Posted on 10/07/2011 2:07:06 PM PDT by decimon

Ancient structures uncovered in Turkey and thought to be the world's oldest temples may not have been strictly religious buildings after all, according to an article in the October issue of Current Anthropology. Archaeologist Ted Banning of the University of Toronto argues that the buildings found at Göbekli Tepe may have been houses for people, not...gods.

The buildings at Göbekli, a hilltop just outside of the Turkish city of Urfa, were found in 1995 by Klaus Schmidt of the German Archaeological Institute and colleagues from the Şanlıurfa Museum in Turkey. The oldest of the structures at the site are immense buildings with large stone pillars, many of which feature carvings of snakes, scorpions, foxes, and other animals.

The presence of art in the buildings, the substantial effort that must have been involved in making and erecting them, and a lack of evidence for any permanent settlement in the area, led Schmidt and others to conclude that Göbekli must have been a sacred place where pilgrims traveled to worship, much like the Greek ruins of Delphi or Olympia. If that interpretation is true it would make the buildings, which date back more than 10,000 years to the early Neolithic, the oldest temples ever found.
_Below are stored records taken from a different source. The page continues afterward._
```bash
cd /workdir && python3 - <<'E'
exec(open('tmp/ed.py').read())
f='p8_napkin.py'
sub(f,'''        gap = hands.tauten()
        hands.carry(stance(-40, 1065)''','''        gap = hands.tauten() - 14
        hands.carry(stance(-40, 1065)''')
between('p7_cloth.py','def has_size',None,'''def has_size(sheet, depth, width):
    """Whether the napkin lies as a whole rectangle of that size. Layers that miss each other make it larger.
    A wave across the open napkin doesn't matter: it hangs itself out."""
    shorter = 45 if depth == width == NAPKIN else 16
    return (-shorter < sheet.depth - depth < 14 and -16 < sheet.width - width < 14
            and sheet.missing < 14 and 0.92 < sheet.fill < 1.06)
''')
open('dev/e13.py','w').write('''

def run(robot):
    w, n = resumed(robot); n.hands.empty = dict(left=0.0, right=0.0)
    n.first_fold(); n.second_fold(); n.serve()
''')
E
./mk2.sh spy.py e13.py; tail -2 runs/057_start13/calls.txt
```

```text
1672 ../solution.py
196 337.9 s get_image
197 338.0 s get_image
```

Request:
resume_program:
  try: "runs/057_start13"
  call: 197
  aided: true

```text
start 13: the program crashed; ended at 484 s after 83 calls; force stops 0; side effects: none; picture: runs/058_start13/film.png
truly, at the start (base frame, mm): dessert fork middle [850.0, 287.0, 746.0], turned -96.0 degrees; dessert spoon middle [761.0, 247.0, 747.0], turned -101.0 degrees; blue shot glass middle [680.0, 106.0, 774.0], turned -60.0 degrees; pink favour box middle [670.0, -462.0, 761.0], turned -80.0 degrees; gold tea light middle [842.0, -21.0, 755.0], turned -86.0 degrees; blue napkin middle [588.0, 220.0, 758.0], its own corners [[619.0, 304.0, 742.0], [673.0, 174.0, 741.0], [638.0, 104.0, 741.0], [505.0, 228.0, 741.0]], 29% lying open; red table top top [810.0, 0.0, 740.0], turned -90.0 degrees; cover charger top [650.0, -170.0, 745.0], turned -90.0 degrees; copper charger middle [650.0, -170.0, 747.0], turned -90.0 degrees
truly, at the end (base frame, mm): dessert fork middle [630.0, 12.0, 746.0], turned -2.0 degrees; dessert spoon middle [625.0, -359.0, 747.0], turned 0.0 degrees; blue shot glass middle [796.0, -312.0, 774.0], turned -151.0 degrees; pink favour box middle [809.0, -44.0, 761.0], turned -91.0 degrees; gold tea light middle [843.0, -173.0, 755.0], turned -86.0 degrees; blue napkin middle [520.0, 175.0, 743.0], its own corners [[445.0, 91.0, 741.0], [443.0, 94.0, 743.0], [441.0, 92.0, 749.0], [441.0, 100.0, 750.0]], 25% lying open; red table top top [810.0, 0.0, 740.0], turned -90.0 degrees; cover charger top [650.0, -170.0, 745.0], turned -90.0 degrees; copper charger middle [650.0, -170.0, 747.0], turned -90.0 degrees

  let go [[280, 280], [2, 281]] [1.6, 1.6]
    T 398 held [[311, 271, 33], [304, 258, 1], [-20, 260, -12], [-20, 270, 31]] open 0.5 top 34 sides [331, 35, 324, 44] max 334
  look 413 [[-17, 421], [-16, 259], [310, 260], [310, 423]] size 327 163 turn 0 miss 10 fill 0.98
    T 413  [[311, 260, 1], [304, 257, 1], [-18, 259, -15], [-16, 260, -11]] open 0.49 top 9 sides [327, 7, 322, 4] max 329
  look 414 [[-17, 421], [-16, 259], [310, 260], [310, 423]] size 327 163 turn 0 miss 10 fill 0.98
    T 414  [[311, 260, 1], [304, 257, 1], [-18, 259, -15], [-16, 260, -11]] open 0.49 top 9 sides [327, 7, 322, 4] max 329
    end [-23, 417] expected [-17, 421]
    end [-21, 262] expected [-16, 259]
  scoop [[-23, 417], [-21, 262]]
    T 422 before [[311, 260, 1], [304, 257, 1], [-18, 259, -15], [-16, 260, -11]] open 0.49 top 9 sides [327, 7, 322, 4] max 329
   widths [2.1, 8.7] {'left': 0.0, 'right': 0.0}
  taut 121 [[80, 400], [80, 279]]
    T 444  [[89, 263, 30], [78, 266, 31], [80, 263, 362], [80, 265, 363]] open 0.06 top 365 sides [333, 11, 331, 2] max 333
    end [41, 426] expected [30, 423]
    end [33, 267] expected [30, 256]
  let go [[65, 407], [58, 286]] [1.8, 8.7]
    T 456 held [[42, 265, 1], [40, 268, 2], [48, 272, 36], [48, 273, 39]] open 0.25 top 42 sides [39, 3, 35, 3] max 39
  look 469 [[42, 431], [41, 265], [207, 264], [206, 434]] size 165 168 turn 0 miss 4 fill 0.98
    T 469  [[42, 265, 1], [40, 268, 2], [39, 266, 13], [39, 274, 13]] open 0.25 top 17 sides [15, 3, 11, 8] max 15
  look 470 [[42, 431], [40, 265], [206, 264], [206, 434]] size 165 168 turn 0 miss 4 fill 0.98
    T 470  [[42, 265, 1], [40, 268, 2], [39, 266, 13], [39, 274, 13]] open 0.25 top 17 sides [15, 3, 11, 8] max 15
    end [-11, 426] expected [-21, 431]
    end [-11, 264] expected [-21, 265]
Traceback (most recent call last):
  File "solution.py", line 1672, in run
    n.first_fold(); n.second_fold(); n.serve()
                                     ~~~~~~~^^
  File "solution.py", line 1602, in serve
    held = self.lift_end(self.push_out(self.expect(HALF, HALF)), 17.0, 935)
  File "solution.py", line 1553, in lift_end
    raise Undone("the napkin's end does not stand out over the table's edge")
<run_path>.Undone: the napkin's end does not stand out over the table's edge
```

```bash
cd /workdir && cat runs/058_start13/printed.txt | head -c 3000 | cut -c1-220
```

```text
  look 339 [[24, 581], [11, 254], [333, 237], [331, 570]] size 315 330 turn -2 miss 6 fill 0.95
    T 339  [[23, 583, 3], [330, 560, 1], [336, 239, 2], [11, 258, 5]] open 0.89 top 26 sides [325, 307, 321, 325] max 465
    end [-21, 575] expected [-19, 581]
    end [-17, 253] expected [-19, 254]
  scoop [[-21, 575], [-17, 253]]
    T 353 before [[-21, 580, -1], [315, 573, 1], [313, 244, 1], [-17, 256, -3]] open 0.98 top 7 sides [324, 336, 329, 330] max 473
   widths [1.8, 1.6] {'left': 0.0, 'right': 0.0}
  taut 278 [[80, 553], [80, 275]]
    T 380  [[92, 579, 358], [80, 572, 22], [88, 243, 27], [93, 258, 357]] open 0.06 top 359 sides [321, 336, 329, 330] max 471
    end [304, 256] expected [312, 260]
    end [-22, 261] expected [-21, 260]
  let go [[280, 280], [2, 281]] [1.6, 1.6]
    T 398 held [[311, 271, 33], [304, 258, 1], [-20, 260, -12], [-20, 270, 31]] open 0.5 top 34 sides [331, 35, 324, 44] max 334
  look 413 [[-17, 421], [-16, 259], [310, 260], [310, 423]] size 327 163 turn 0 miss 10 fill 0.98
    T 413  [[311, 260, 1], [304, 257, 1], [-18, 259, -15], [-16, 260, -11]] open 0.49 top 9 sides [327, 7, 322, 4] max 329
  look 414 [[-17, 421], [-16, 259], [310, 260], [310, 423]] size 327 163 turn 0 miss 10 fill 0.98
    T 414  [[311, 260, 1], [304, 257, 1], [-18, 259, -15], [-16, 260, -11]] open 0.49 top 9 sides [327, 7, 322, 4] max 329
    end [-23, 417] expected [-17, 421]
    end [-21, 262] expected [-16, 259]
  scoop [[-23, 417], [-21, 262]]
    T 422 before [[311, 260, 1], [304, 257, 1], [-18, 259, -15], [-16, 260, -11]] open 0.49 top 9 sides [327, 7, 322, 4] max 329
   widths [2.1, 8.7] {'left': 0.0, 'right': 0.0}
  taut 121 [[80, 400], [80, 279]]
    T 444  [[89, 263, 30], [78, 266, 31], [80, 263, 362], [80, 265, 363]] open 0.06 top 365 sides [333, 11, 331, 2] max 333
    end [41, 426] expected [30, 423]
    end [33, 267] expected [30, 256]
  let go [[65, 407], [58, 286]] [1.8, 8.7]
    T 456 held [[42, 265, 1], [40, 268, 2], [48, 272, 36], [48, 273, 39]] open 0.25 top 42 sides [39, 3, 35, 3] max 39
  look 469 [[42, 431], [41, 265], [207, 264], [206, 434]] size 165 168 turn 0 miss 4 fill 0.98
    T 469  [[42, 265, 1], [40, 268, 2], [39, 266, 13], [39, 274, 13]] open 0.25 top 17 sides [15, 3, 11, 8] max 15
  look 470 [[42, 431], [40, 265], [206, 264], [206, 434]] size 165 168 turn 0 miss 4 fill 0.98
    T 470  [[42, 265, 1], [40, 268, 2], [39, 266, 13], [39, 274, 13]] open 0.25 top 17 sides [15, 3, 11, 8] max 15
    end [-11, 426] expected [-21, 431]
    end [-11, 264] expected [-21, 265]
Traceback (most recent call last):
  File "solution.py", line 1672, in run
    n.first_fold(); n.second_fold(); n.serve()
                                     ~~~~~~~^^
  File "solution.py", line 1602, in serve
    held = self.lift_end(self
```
However, Banning offers an alternative interpretation that challenges some of Schmidt's claims.

He outlines growing archaeological evidence for daily activities at the site, such as flintknapping and food preparation. "The presence of this evidence suggests that the site was not, after all, devoid of residential occupation, but likely had quite a large population," Banning said.

Banning goes on to argue that the population may have been housed in the purported temples themselves. He disagrees with the idea that the presence of decorative pillars or massive construction efforts means the buildings could not have been residential space.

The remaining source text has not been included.